Cuatro voces, una arquitectura
Estocolmo, abril de 1976. Cuatro personas posan en una habitación, un piano al borde del encuadre, y la fotografía ya sabe lo que están haciendo los discos. La ropa es viva. Las caras no venden un chiste. Benny Andersson y Björn Ulvaeus han pasado los años anteriores aprendiendo a construir un estribillo como otros construyen una escalera: cada peldaño carga, cada rellano es un sitio donde el oído puede descansar. Agnetha Fältskog y Anni-Frid Lyngstad cantan esas escaleras como si fueran conversaciones. El ingeniero Michael B. Tretow está en la otra sala, doblando voces hasta que un cuarteto suena como un frente meteorológico. El álbum que contendrá Dancing Queen no está terminado como un estado de ánimo. Está terminado como una máquina.
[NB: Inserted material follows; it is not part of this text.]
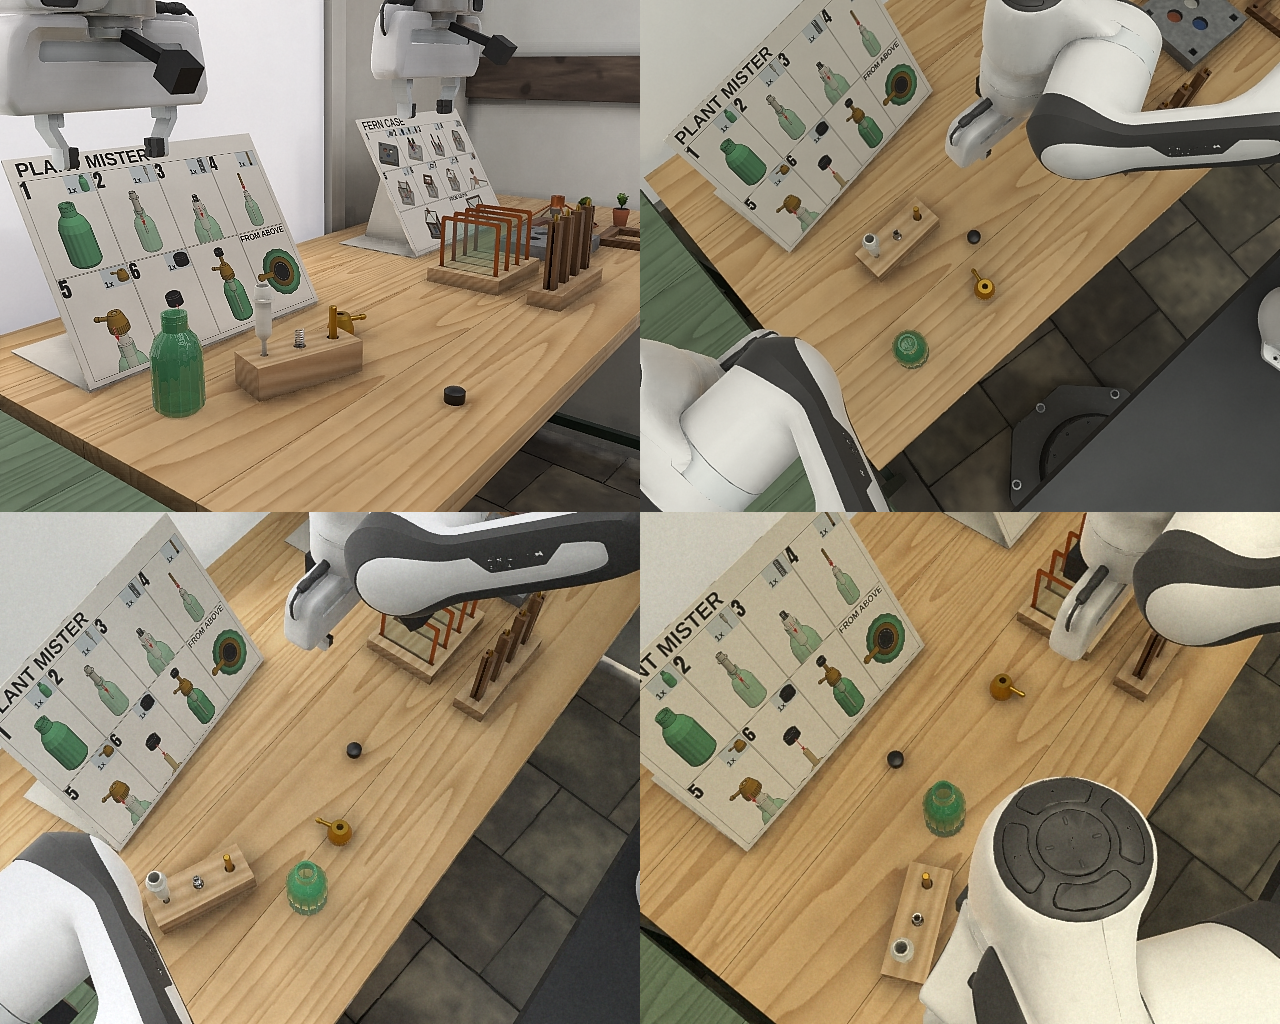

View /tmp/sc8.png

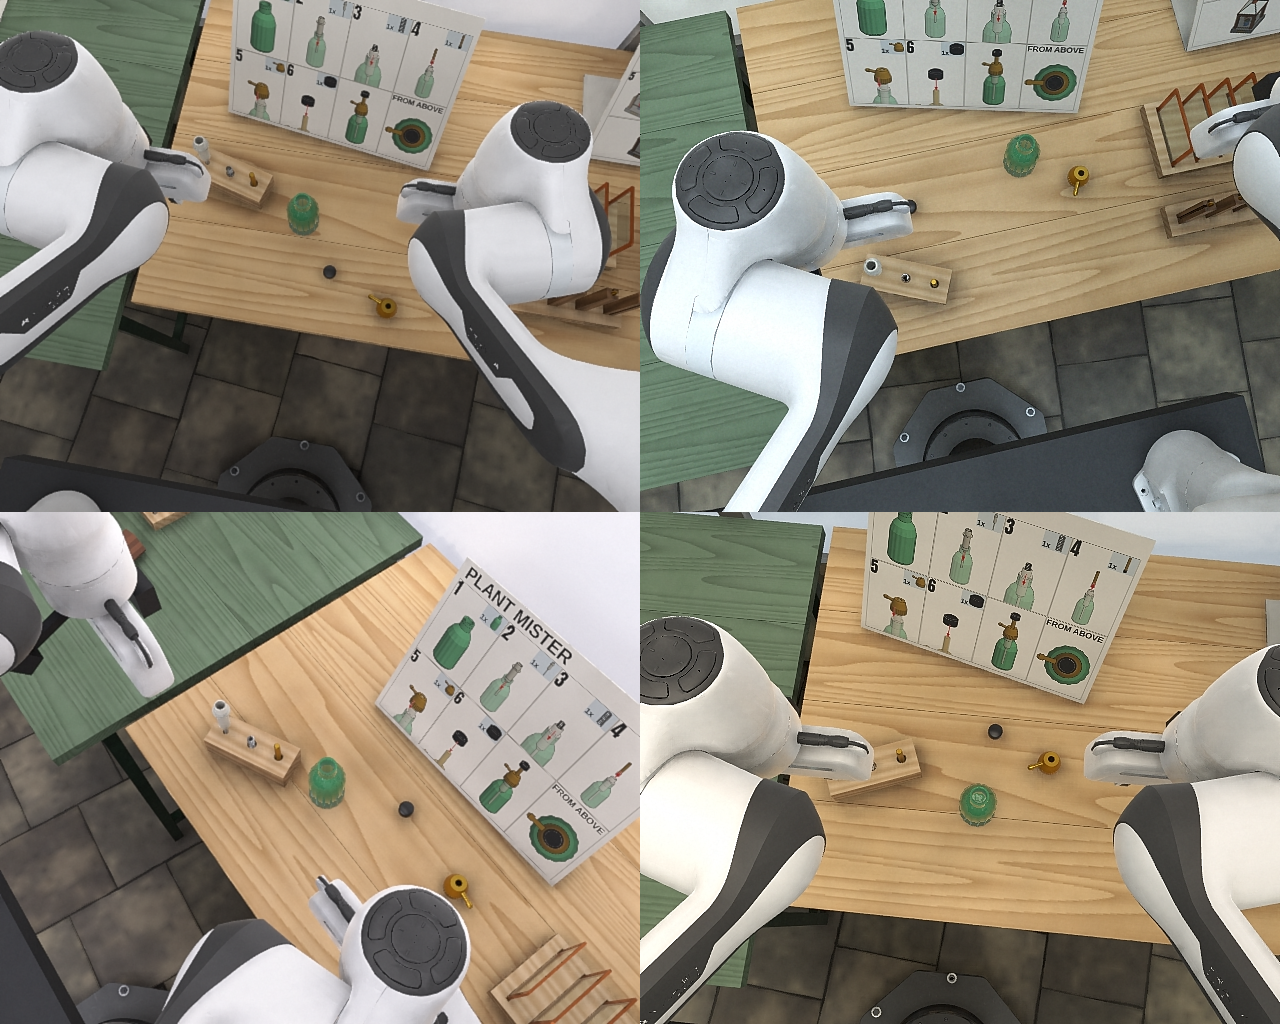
La máquina tiene un cumpleaños público más fácil de fechar que el privado. El 6 de abril de 1974, en el Dome de Brighton, ganan Eurovisión con Waterloo. Stig Anderson, mánager y coautor, ya ha entendido que un concurso puede ser una puerta si se atraviesa y se sigue andando. Polar Music es la casa. El nombre Abba, sacado de sus iniciales, es también el de una marca sueca de pescado en conserva, asunto resuelto con una cortesía que dice algo de su seriedad práctica. La primera oleada internacional es azúcar y metales. Lo que importa es lo que hacen después del azúcar.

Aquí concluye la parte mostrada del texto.